Russet-colored bracken and great clusters of wet, late-blooming heather pressed against the broch’s ruined walls, the wild tangle of undergrowth nearly blocking the low, stone-linteled entry passage, a sight that reassured him.

Dun Telve looked . . . undisturbed.

Relief sliding through him, he released the breath he’d been holding.

Truth tell, save the differences wrought by the turning seasons, little had changed since he’d last visited this silent remnant of Scotland’s distant past. A night he’d sought shelter, a place to secure his coin.

A fortune earned during his toil as a merchant seaman, his years spent as a successful if reluctant gatherer of seabird oil, one of the most highly prized commodities in all Christendom.

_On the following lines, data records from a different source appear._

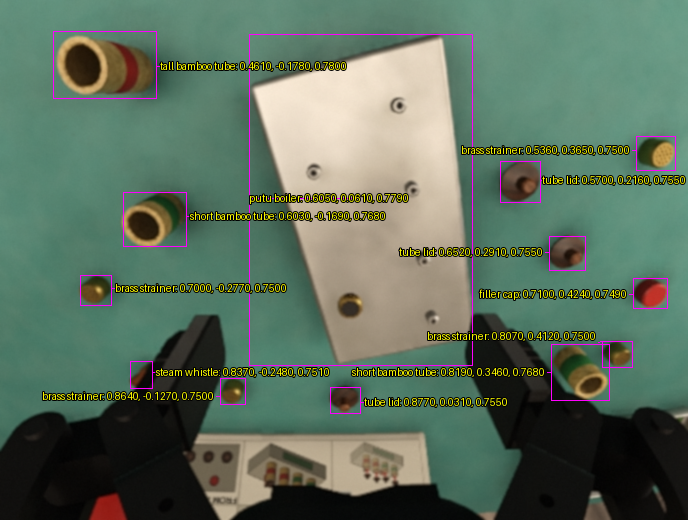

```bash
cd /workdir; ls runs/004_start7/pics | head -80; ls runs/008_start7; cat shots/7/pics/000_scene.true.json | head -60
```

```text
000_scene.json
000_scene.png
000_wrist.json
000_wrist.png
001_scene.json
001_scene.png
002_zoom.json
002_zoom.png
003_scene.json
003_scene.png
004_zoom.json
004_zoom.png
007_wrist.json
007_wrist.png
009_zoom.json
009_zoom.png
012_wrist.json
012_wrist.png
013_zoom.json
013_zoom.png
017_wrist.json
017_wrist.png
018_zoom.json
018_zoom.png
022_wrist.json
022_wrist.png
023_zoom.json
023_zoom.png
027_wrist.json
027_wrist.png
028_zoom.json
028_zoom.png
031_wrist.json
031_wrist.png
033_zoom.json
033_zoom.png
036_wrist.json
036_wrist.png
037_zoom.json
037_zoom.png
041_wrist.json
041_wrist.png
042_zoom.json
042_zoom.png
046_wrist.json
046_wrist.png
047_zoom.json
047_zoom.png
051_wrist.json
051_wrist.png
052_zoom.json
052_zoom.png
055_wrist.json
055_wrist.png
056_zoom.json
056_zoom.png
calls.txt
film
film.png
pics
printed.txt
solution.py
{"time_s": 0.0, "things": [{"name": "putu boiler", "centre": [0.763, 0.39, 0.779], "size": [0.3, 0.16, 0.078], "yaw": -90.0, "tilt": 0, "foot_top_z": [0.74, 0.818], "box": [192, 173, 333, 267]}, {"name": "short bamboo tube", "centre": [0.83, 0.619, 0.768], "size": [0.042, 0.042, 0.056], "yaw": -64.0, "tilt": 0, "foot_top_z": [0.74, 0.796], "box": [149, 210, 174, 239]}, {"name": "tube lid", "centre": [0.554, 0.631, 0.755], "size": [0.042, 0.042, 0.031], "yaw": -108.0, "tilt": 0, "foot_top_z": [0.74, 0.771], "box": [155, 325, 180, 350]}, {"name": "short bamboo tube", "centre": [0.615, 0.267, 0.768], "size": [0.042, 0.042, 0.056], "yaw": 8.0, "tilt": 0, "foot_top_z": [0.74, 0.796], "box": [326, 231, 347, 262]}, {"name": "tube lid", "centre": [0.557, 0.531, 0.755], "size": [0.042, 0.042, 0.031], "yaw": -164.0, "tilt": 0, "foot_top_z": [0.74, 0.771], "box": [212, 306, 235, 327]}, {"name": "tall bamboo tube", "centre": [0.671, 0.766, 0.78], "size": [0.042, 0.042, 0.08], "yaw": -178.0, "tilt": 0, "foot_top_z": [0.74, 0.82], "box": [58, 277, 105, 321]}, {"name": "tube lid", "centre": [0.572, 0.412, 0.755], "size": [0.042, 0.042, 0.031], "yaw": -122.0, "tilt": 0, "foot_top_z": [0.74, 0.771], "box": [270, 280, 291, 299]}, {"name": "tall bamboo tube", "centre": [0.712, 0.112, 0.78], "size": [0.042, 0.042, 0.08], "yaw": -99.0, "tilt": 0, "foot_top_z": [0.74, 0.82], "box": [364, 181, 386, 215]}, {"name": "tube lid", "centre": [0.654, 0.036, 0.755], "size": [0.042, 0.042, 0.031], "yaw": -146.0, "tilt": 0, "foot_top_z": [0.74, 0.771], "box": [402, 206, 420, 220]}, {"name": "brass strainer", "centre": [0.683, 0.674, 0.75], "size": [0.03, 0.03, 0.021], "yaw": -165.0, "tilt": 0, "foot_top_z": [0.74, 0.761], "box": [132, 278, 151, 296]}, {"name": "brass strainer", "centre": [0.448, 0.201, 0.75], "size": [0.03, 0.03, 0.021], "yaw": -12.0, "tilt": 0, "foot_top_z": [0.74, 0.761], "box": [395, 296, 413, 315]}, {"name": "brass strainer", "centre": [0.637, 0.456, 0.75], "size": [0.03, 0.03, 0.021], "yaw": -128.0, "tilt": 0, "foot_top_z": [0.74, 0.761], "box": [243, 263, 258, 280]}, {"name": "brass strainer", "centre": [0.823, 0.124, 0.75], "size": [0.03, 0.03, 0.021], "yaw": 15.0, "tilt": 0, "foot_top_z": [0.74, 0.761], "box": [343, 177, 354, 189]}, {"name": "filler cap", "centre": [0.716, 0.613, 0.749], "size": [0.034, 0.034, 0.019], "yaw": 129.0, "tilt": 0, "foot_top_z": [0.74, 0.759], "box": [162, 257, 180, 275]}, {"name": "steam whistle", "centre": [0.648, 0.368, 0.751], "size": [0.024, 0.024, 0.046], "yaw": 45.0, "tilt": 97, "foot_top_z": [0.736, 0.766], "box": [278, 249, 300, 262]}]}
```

His chest tightening, he touched the three vertical scars seaming his left cheek, a forever reminder of days he didn’t care to speak of, but would never forget.

Dark days that ended on a cold, rainy night last spring when he’d slept in Dun Telve’s inner courtyard, his heart aching at the unexpected loss of his mother, his good Scots siller stashed within the broch’s walls, guilt flooding him for having trespassed on such a sacred place.

Then, as now, the strange stone tower loomed dark against the lowering sky, its strength, even in ruin, filling him with awe.